The primary endpoint is the change from baseline associated with GW856553 versus placebo at Week 6 in the Bech (6-item HAMD-17) score. Interim analyses of the primary endpoint will be performed throughout the study to potentially adapt the study design by changing the randomization ratio and/ or reducing the total number of subjects to be randomized into the study.

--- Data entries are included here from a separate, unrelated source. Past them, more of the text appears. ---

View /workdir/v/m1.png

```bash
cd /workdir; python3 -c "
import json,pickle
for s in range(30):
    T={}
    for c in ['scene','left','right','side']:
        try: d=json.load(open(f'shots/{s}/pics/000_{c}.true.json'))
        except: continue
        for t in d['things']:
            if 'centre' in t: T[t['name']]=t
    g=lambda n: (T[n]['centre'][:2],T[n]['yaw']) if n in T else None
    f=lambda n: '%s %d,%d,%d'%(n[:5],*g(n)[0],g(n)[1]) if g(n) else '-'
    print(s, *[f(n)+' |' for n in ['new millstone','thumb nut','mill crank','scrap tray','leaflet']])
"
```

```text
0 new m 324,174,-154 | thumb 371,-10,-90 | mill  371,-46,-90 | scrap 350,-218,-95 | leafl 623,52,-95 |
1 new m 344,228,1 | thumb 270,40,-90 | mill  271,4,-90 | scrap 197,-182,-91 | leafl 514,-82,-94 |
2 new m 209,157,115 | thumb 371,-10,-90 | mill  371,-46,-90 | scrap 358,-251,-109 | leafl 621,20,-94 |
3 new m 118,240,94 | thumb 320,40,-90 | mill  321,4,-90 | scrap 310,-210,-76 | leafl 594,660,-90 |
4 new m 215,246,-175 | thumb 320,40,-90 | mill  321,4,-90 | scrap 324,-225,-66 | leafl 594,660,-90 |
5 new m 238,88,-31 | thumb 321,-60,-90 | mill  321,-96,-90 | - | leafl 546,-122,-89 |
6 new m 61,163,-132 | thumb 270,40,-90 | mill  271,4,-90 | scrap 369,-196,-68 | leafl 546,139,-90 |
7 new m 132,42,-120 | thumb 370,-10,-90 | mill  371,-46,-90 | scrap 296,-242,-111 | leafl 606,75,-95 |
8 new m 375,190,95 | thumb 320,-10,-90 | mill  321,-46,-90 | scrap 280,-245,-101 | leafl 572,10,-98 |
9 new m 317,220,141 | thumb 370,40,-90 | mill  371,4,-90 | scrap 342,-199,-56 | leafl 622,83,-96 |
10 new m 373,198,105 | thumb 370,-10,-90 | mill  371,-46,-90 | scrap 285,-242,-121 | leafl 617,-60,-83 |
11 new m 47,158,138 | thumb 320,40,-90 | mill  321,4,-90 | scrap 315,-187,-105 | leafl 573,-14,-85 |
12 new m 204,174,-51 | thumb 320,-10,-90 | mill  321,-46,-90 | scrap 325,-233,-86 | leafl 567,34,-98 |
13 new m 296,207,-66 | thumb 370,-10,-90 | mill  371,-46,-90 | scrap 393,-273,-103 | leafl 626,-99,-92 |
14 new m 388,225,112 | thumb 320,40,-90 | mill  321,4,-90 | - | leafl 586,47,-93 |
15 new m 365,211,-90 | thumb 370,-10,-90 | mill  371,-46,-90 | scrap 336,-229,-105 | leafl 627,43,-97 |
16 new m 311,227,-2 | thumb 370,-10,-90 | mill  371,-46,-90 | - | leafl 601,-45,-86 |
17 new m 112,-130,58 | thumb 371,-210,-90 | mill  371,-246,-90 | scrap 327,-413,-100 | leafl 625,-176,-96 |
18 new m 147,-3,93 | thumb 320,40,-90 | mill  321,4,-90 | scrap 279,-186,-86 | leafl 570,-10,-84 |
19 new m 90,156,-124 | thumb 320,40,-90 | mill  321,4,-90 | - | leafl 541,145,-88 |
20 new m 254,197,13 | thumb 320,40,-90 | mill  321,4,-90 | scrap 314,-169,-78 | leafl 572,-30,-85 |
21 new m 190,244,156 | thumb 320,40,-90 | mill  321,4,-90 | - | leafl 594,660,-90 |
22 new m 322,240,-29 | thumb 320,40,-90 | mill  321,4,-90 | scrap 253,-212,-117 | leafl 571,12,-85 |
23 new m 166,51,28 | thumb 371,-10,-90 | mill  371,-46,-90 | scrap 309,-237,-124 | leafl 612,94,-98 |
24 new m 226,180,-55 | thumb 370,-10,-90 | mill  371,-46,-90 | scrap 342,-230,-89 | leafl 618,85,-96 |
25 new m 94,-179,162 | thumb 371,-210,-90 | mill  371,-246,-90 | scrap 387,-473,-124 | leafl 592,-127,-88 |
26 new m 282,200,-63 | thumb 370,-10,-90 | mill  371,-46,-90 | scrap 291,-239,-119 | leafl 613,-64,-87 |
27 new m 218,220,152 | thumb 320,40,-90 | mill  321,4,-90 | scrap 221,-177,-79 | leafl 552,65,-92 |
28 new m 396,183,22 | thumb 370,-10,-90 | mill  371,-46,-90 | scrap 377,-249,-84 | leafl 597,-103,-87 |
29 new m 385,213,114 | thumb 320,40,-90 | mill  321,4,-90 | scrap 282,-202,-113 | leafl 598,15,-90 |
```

Exploratory analyses will be performed by associating changes in cytokine levels and selected clinical symptoms; PK/PD modelling will also be used to identify the most sensitive clinical and biological markers.
Eligibility Criteria
Key Inclusion Criteria
- Adult subjects with primary diagnosis of moderate to severe MDD without psychotic features, for at least 4 weeks and one previous MDD episode
- Males or Females who agree to use protocol specified contraception if of child bearing potential
- BMI 18.5-35.0 kg/m2
- Normal liver function tests
Key Exclusion Criteria
- History of liver disease or positive hepatitis B surface antigen or hepatitis C antibody in the last 3 months
- Elevated liver function tests on >2 ocassions in the last 7 months
- Significant medical illness, autoimmune disease or infectious disease
- Pregnant or nursing females
- Excessive and regular alcohol consumption
- History of substance abuse or dependence in past 6 months or positive urine drug screen
- Significant suicidal or homicidal risk
- Currently receiving chronic biological or pharmacologic anti-inflammatory therapy or is not euthyroid
- Psychoactive drugs within 1 week or 5 half lives of randomization visit
- Treatment resistant subjects
Data sourced from ClinicalTrials.gov (NCT00976560). Outcome figures and adverse-event rates are extracted automatically from the registry's posted results and are provided for clinician reference, not as a substitute for the primary publication.